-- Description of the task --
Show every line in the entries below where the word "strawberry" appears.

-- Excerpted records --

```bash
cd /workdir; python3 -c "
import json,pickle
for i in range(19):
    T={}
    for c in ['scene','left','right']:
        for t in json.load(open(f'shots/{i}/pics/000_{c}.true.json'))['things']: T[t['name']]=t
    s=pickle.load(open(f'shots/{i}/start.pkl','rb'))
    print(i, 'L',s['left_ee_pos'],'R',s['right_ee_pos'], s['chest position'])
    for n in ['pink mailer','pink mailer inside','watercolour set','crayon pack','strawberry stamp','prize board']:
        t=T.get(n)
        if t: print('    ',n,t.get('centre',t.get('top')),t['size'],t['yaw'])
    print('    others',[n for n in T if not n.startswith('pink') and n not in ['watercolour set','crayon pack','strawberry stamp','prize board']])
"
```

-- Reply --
    for n in ['pink mailer','pink mailer inside','watercolour set','crayon pack','strawberry stamp','prize board']:
    print('    others',[n for n in T if not n.startswith('pink') and n not in ['watercolour set','crayon pack','strawberry stamp','prize board']])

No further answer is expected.